Only just caught up with last 2 weeks developments.

Sorry to hear it didn't work out. I would say this:
I hope you don't let the ending ruin the memories of the fun you had. Fact is, you approached someone you liked and they liked you back. Take that increased confidence forward for the next time.

The signals thing - perhaps the early dates gave a different impression, but then his behaviour of texting all the time, seeing you lots etc did not indicate he wanted to be casual. He can't behave in an intense way to someone and then not expect the other person to reciprocate this. At least he acknowledged his emotional immaturity and didn't string you along for weeks.

Other people jumping from one relationship to another - I wouldn't say that means those people are better at finding good relationships. Indeed it smacks of being dependant, and someone being willing to compromise relationship quality in order to be in one.

I hope you have new adventures soon OP xx

ImNotBloody14 Tue 06-Aug-13 12:54:48

thank you delia

I feel much better about the whole thing now, I think since I was able to tell him I was pissed off. i'm not bothered now, I think he just got excited at the thought of someone interested in him and didn't stop to think what I might want so went with it until he realised I wanted more than he did. it's sorted now, we've clarified it and gone our separate ways. it has knocked my confidence a bit in that i'm not so sure that me approaching men or making the first move is the right thing for me, but maybe it was just wrong with this one? we cant get it right every time, right?

anyway, onwards and upwards- there are loads of nice men out there, somewhere- i'll find one eventually.

deliasmithy Tue 06-Aug-13 13:13:36

Oh please don't let it knock your confidence!

There are lots of good ones, some shy and some not. Anyway there's probably a nice medium between waiting for the hoards to come knocking, and putting yourself forward.

Xx

ImNotBloody14 Tue 06-Aug-13 13:25:04

yep- you're most probably right- it's just a temporary feeling. i'll get past it. cant say I'll be running up to lots of men any time soon but i'm sure i'll get the confidence back. at the minute i'm happy just to watch them all from a distance grin

DryCounty79 Wed 07-Aug-13 12:53:44

I don't know if this will make you feel any better, but I didn't get with my 'Mr Right' (sorry, horrible phrase IMO) until I was 33. Specifically, 10 months ago.
I've had relationships in the past, but they never lasted more than about 3 months. My longest relationship was an on-off affair with a married man, although I didn't actually know he was married until quite late into the relationship. I spent a total of about 18 months with him over the course of 10 years. (He did divorce her between me finding out and dumping him and us getting back together, I didn't continue the relationship once I knew).
My fella now is someone I work in the same building with. I'd liked him from afar for ages but didn't think he'd noticed I existed. Turns out he'd been feeling the same way about me for about a year!
So, my actual point is - there are nice men out there, you just haven't met your one yet. It took me a long time to realize that I was actually ok, or even good, on my own. I'd accepted life as a single Mum, and was relatively happy. I became confident in myself as a person. A year later, I found my man, although I wasn't looking.
Don't give up hope. Just enjoy your life as it is now, and things will fall into place.
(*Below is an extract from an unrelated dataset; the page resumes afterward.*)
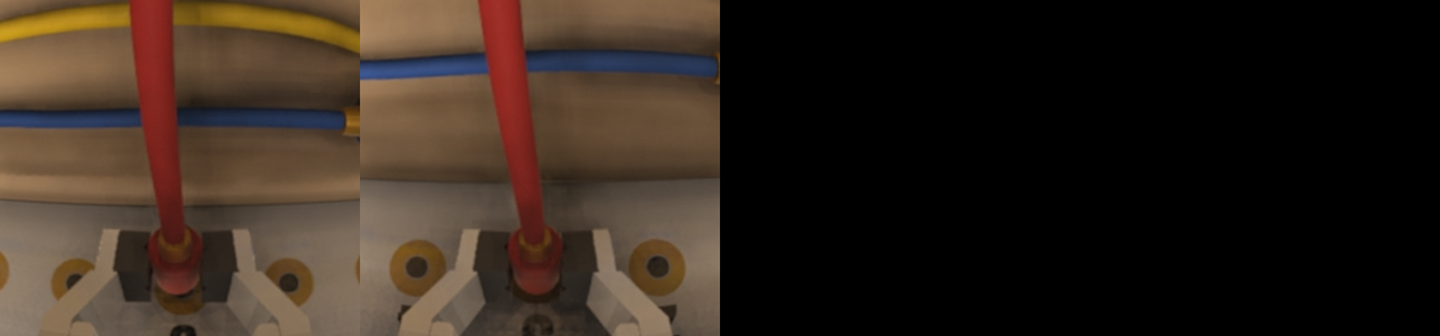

Sorry if I sound smug at all, I don't mean to. Just want you to know that if it happened to a short, fat, boring, ugly mum like me, it can happen to anyone smile.

ImNotBloody14 Wed 07-Aug-13 12:58:35

you don't sound smug at all- it does help to hear positive stories. you are right that i need to realise that i'm complete on my own and don't need to be with anyone else. I've only spent 2 years of my adult/parenting life in a relationship- the rest has all been on my own so i don't know why i still think i need to be with someone as i have been doing fine without this liong.